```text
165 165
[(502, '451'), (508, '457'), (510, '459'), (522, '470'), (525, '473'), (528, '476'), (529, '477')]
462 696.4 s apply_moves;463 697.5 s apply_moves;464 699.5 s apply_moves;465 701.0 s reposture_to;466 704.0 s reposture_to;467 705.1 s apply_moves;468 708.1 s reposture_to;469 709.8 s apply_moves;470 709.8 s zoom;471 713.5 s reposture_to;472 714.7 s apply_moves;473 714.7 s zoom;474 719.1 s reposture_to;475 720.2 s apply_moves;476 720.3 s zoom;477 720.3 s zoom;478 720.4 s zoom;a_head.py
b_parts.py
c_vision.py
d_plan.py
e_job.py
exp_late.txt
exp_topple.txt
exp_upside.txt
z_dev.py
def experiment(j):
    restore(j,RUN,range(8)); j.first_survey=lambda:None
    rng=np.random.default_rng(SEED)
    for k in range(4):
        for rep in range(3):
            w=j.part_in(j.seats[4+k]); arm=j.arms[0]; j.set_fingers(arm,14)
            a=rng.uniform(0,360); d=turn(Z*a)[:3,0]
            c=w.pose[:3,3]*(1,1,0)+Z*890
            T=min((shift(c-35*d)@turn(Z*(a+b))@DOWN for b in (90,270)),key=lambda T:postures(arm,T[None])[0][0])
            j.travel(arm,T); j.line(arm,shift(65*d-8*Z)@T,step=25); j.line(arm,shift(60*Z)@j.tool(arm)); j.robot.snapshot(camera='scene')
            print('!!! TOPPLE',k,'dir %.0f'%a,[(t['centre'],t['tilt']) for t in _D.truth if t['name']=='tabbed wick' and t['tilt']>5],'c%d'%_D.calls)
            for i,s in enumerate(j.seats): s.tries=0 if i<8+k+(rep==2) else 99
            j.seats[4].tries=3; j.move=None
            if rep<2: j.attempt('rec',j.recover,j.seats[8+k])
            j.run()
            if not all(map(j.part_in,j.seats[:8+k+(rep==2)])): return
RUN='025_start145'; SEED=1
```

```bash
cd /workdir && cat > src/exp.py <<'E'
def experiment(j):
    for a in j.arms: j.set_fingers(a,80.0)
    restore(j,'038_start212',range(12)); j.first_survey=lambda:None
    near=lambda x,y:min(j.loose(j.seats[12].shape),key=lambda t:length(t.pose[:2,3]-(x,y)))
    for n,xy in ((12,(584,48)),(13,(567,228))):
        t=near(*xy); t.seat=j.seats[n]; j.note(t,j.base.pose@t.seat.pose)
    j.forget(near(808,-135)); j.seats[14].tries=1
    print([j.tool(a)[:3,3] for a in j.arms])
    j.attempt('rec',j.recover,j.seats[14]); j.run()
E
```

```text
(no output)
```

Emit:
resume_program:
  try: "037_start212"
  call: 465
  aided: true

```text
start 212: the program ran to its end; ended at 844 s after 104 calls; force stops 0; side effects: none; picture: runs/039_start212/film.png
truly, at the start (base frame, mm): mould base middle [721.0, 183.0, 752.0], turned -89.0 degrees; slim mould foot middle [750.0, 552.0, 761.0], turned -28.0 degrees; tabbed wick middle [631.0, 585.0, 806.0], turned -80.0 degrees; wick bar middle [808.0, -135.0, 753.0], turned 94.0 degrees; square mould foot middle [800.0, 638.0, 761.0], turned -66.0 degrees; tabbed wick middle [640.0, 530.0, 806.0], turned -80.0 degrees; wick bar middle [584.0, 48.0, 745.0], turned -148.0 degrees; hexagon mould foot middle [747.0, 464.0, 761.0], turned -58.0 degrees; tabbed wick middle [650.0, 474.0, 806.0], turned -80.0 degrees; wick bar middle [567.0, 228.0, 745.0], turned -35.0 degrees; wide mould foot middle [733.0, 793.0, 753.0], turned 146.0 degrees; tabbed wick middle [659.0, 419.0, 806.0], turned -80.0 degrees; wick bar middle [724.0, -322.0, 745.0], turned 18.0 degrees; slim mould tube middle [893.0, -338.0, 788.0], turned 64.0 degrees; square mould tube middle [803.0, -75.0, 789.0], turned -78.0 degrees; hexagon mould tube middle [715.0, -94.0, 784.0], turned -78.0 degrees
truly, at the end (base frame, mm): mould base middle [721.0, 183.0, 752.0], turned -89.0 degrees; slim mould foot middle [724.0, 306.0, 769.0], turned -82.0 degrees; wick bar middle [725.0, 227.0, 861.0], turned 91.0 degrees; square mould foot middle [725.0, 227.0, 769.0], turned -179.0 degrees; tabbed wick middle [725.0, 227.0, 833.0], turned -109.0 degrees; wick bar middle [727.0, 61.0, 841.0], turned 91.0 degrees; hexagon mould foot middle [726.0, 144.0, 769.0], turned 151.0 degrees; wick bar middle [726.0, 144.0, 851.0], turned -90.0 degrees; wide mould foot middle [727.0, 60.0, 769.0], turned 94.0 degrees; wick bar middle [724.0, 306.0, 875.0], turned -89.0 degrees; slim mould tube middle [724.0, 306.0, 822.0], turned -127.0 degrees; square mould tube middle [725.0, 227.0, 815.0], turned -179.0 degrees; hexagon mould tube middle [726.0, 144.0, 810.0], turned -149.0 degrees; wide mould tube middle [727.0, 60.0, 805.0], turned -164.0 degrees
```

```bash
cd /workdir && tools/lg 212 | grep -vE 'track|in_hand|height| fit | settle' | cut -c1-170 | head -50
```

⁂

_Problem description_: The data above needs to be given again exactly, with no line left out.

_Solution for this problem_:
```text
165 165
[(502, '451'), (508, '457'), (510, '459'), (522, '470'), (525, '473'), (528, '476'), (529, '477')]
462 696.4 s apply_moves;463 697.5 s apply_moves;464 699.5 s apply_moves;465 701.0 s reposture_to;466 704.0 s reposture_to;467 705.1 s apply_moves;468 708.1 s reposture_to;469 709.8 s apply_moves;470 709.8 s zoom;471 713.5 s reposture_to;472 714.7 s apply_moves;473 714.7 s zoom;474 719.1 s reposture_to;475 720.2 s apply_moves;476 720.3 s zoom;477 720.3 s zoom;478 720.4 s zoom;a_head.py
b_parts.py
c_vision.py
d_plan.py
e_job.py
exp_late.txt
exp_topple.txt
exp_upside.txt
z_dev.py
def experiment(j):
    restore(j,RUN,range(8)); j.first_survey=lambda:None
    rng=np.random.default_rng(SEED)
    for k in range(4):
        for rep in range(3):
            w=j.part_in(j.seats[4+k]); arm=j.arms[0]; j.set_fingers(arm,14)
            a=rng.uniform(0,360); d=turn(Z*a)[:3,0]
            c=w.pose[:3,3]*(1,1,0)+Z*890
            T=min((shift(c-35*d)@turn(Z*(a+b))@DOWN for b in (90,270)),key=lambda T:postures(arm,T[None])[0][0])
            j.travel(arm,T); j.line(arm,shift(65*d-8*Z)@T,step=25); j.line(arm,shift(60*Z)@j.tool(arm)); j.robot.snapshot(camera='scene')
            print('!!! TOPPLE',k,'dir %.0f'%a,[(t['centre'],t['tilt']) for t in _D.truth if t['name']=='tabbed wick' and t['tilt']>5],'c%d'%_D.calls)
            for i,s in enumerate(j.seats): s.tries=0 if i<8+k+(rep==2) else 99
            j.seats[4].tries=3; j.move=None
            if rep<2: j.attempt('rec',j.recover,j.seats[8+k])
            j.run()
            if not all(map(j.part_in,j.seats[:8+k+(rep==2)])): return
RUN='025_start145'; SEED=1
```

```bash
cd /workdir && cat > src/exp.py <<'E'
def experiment(j):
    for a in j.arms: j.set_fingers(a,80.0)
    restore(j,'038_start212',range(12)); j.first_survey=lambda:None
    near=lambda x,y:min(j.loose(j.seats[12].shape),key=lambda t:length(t.pose[:2,3]-(x,y)))
    for n,xy in ((12,(584,48)),(13,(567,228))):
        t=near(*xy); t.seat=j.seats[n]; j.note(t,j.base.pose@t.seat.pose)
    j.forget(near(808,-135)); j.seats[14].tries=1
    print([j.tool(a)[:3,3] for a in j.arms])
    j.attempt('rec',j.recover,j.seats[14]); j.run()
E
```

```text
(no output)
```

Emit:
resume_program:
  try: "037_start212"
  call: 465
  aided: true

```text
start 212: the program ran to its end; ended at 844 s after 104 calls; force stops 0; side effects: none; picture: runs/039_start212/film.png
truly, at the start (base frame, mm): mould base middle [721.0, 183.0, 752.0], turned -89.0 degrees; slim mould foot middle [750.0, 552.0, 761.0], turned -28.0 degrees; tabbed wick middle [631.0, 585.0, 806.0], turned -80.0 degrees; wick bar middle [808.0, -135.0, 753.0], turned 94.0 degrees; square mould foot middle [800.0, 638.0, 761.0], turned -66.0 degrees; tabbed wick middle [640.0, 530.0, 806.0], turned -80.0 degrees; wick bar middle [584.0, 48.0, 745.0], turned -148.0 degrees; hexagon mould foot middle [747.0, 464.0, 761.0], turned -58.0 degrees; tabbed wick middle [650.0, 474.0, 806.0], turned -80.0 degrees; wick bar middle [567.0, 228.0, 745.0], turned -35.0 degrees; wide mould foot middle [733.0, 793.0, 753.0], turned 146.0 degrees; tabbed wick middle [659.0, 419.0, 806.0], turned -80.0 degrees; wick bar middle [724.0, -322.0, 745.0], turned 18.0 degrees; slim mould tube middle [893.0, -338.0, 788.0], turned 64.0 degrees; square mould tube middle [803.0, -75.0, 789.0], turned -78.0 degrees; hexagon mould tube middle [715.0, -94.0, 784.0], turned -78.0 degrees
truly, at the end (base frame, mm): mould base middle [721.0, 183.0, 752.0], turned -89.0 degrees; slim mould foot middle [724.0, 306.0, 769.0], turned -82.0 degrees; wick bar middle [725.0, 227.0, 861.0], turned 91.0 degrees; square mould foot middle [725.0, 227.0, 769.0], turned -179.0 degrees; tabbed wick middle [725.0, 227.0, 833.0], turned -109.0 degrees; wick bar middle [727.0, 61.0, 841.0], turned 91.0 degrees; hexagon mould foot middle [726.0, 144.0, 769.0], turned 151.0 degrees; wick bar middle [726.0, 144.0, 851.0], turned -90.0 degrees; wide mould foot middle [727.0, 60.0, 769.0], turned 94.0 degrees; wick bar middle [724.0, 306.0, 875.0], turned -89.0 degrees; slim mould tube middle [724.0, 306.0, 822.0], turned -127.0 degrees; square mould tube middle [725.0, 227.0, 815.0], turned -179.0 degrees; hexagon mould tube middle [726.0, 144.0, 810.0], turned -149.0 degrees; wide mould tube middle [727.0, 60.0, 805.0], turned -164.0 degrees
```

```bash
cd /workdir && tools/lg 212 | grep -vE 'track|in_hand|height| fit | settle' | cut -c1-170 | head -50
```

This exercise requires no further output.